You normally have white fish and oily fish. Oily fish has to be really fresh if it's mackerel, but salmon and tuna can hang around longer and it's still very, very good. Don't write off frozen fish. The technology of freezing is genius. Certainly in the UK you can get bags of all lovely fish frozen, skinned, pin boned, and it's just sitting there in your freezer ready and raring to go. What do you lose through freezing? You can lose the flaky, meaty texture. Then if you were to make a basic tomato sauce, let's just make it up garlic, a little chili tomatoes, a few olives, and then plop some frozen white fish in there and pop it in the oven.
You'll be hard-pressed to notice the compromise. Again, you've got the omega-3s from a nutritional point of view. You've got this fish that is a great carrier of flavors. That same tomato sauce we discussed if you want a little bit of Moroccan, then a few little pinches of spice, rassa hannu, stuff like that can do that, or you can go Portuguese or Greek or Italian. A little bit of mozzarella popped in there and basil, squeeze of lemon juice, aargh. I love these principle recipes which you'll find in the book that will allow you to-- well, actually, I prefer that herb to that, or I'll swap that nut out for that, or I'll go pesto instead of tapenade. Yes, fish is actually-
Alison Stewart: That was good advice.
Jamie Oliver: Yes. I hope that's useful to you. Don't write off frozen fish because it's actually you have minimum waste there as well.
Alison Stewart: The techniques are so much better than they used to be. A
Jamie Oliver: Yes, definitely.
Alison Stewart: It's not like old-school frozen fish like fish sticks.
Jamie Oliver: Yes. Certainly, nearly all Americans don't have enough oily fish every day. You've got the old capsules of omega-3s, but actually getting fish I think in your diet a couple of times a week is optimal.
Alison Stewart: This is a great text. It sounds like it is perfect for you. "Hello, I'm a young 20-something living on my own for the first time. I've never enjoyed cooking. Mostly I think because I've had poor kitchens and been far from grocery stores. Sometimes delicious food seems insurmountable, but I'm looking to turn it all around. My family is Israeli and I love the flavors of the Middle East, the char, fresh and crisp vegetables, grilled meats, food that tastes like it's from somewhere hot. I wonder what advice you have on starting to loving cooking. Is it a cookbook, a set of habits, something else? Thanks."

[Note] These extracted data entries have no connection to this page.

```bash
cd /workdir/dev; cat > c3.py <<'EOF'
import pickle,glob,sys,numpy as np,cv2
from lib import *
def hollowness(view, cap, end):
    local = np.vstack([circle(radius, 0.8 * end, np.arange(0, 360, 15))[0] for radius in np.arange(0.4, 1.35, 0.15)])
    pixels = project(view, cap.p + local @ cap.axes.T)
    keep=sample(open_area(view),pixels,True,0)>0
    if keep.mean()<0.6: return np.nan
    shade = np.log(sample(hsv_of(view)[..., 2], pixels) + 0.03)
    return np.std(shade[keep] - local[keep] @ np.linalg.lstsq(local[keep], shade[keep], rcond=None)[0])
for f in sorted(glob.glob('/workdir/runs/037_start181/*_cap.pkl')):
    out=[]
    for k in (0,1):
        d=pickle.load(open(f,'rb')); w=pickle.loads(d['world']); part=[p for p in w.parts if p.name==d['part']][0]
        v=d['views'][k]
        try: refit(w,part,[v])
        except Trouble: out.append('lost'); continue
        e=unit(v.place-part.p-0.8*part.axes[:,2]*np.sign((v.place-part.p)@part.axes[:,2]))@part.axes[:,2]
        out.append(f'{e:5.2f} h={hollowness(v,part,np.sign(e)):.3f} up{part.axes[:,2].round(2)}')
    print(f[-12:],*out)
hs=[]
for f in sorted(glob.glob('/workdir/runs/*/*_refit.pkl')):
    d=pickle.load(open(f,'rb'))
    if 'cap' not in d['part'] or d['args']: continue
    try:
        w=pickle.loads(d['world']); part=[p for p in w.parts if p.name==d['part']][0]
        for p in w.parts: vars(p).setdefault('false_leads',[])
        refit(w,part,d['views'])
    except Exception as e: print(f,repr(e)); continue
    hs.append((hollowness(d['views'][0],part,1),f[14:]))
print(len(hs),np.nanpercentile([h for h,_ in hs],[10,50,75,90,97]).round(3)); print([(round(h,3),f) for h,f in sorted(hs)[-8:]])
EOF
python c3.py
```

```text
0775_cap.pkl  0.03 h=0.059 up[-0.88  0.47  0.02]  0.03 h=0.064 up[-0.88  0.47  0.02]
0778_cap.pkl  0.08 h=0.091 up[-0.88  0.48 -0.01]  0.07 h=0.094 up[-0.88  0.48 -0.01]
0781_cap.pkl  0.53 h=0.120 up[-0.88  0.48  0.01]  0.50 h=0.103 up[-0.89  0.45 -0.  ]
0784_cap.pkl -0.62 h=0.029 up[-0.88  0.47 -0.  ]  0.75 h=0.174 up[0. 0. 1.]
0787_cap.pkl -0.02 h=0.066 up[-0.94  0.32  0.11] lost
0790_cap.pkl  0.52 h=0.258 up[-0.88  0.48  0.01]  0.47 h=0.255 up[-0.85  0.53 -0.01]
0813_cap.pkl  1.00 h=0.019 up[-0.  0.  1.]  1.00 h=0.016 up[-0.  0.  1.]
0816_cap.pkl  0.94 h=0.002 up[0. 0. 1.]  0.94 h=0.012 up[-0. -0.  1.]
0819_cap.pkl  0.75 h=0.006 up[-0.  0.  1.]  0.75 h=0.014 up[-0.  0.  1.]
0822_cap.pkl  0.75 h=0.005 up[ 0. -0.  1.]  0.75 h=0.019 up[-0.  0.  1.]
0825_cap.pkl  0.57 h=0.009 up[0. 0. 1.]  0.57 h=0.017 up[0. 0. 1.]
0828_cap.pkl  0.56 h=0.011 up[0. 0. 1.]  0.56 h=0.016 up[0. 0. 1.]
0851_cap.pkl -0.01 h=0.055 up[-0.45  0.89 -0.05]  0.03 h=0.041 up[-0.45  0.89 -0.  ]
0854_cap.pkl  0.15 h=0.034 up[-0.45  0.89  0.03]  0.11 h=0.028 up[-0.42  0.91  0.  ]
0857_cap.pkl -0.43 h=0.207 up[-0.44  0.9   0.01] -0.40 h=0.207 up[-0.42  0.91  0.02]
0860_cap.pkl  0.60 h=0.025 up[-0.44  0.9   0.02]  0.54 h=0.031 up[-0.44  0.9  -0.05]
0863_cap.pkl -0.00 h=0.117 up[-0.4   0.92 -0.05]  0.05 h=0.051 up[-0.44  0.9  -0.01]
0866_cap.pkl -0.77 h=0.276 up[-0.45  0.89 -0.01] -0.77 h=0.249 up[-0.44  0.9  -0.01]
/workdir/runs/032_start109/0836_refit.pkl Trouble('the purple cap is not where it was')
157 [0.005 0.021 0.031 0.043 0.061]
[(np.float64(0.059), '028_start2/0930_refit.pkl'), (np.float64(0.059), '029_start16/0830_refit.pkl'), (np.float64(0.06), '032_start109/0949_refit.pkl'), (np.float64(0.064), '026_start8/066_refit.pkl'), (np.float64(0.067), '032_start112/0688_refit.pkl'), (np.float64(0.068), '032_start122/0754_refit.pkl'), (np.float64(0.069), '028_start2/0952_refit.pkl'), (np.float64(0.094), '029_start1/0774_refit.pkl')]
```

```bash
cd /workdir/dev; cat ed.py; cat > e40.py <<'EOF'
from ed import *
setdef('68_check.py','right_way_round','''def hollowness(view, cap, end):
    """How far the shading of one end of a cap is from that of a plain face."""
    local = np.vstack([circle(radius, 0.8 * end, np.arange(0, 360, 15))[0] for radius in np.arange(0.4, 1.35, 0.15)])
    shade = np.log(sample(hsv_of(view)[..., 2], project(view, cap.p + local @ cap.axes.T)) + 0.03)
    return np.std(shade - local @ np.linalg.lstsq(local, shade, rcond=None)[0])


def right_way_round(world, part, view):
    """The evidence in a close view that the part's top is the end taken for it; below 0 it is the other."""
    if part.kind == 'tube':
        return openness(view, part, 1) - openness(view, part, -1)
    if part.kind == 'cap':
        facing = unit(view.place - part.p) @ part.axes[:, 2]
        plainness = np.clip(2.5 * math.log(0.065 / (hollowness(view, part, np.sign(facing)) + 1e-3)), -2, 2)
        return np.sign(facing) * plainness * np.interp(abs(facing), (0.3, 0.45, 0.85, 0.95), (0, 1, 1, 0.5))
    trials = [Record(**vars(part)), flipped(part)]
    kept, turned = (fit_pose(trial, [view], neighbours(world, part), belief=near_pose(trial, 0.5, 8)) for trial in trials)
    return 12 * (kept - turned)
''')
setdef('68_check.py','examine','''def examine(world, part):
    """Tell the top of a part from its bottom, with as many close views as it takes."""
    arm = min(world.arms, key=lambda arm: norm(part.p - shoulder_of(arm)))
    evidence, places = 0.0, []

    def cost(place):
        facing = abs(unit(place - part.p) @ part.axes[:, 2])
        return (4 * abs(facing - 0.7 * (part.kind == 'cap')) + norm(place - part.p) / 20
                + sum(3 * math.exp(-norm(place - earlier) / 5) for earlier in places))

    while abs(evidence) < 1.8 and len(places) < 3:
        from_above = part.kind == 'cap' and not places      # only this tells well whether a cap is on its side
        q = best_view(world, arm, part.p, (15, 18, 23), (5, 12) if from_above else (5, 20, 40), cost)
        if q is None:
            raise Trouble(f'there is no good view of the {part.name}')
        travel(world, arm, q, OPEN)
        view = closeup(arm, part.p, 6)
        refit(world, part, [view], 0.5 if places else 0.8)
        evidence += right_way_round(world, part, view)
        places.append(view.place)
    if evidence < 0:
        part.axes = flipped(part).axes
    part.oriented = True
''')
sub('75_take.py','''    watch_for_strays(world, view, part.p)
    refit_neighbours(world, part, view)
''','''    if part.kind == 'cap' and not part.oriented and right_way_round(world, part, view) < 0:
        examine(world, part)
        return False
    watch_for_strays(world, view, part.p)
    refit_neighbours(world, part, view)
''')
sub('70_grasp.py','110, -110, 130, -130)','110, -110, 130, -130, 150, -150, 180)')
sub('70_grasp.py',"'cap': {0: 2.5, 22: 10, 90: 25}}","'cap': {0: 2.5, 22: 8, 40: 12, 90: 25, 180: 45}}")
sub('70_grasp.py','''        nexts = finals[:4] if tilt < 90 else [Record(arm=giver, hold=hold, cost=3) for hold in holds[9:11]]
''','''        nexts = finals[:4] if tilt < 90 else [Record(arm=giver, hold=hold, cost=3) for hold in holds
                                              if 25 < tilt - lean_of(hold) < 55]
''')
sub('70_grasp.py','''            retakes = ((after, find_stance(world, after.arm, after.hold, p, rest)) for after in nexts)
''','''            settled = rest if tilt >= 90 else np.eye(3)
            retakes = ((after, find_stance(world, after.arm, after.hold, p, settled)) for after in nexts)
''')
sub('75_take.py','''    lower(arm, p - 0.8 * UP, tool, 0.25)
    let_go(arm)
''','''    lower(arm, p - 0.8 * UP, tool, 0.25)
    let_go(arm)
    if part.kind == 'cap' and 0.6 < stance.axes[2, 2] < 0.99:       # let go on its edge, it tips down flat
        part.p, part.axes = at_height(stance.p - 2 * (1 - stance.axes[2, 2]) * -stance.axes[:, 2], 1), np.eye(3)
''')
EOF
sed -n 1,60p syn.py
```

Jamie Oliver: Yes. Look, it's an interesting thing. The fact that he or she is even asking this question means the good news is the curiosity is there. The relationship and the journey of food never ends and it is all about curiosity asking questions. Like I said earlier, being street-wide about food that's in your neighborhood. No matter where you live in your life wherever it's Israel or here or New York or that postcode or this country, if you can find that curiosity, you'll be pretty down with it in a month. Look when I was your age, I ate really well. When I was your age, I had no money. I was in the red every week, but I ate really well. When I was your age. I had a crappy little studio flat.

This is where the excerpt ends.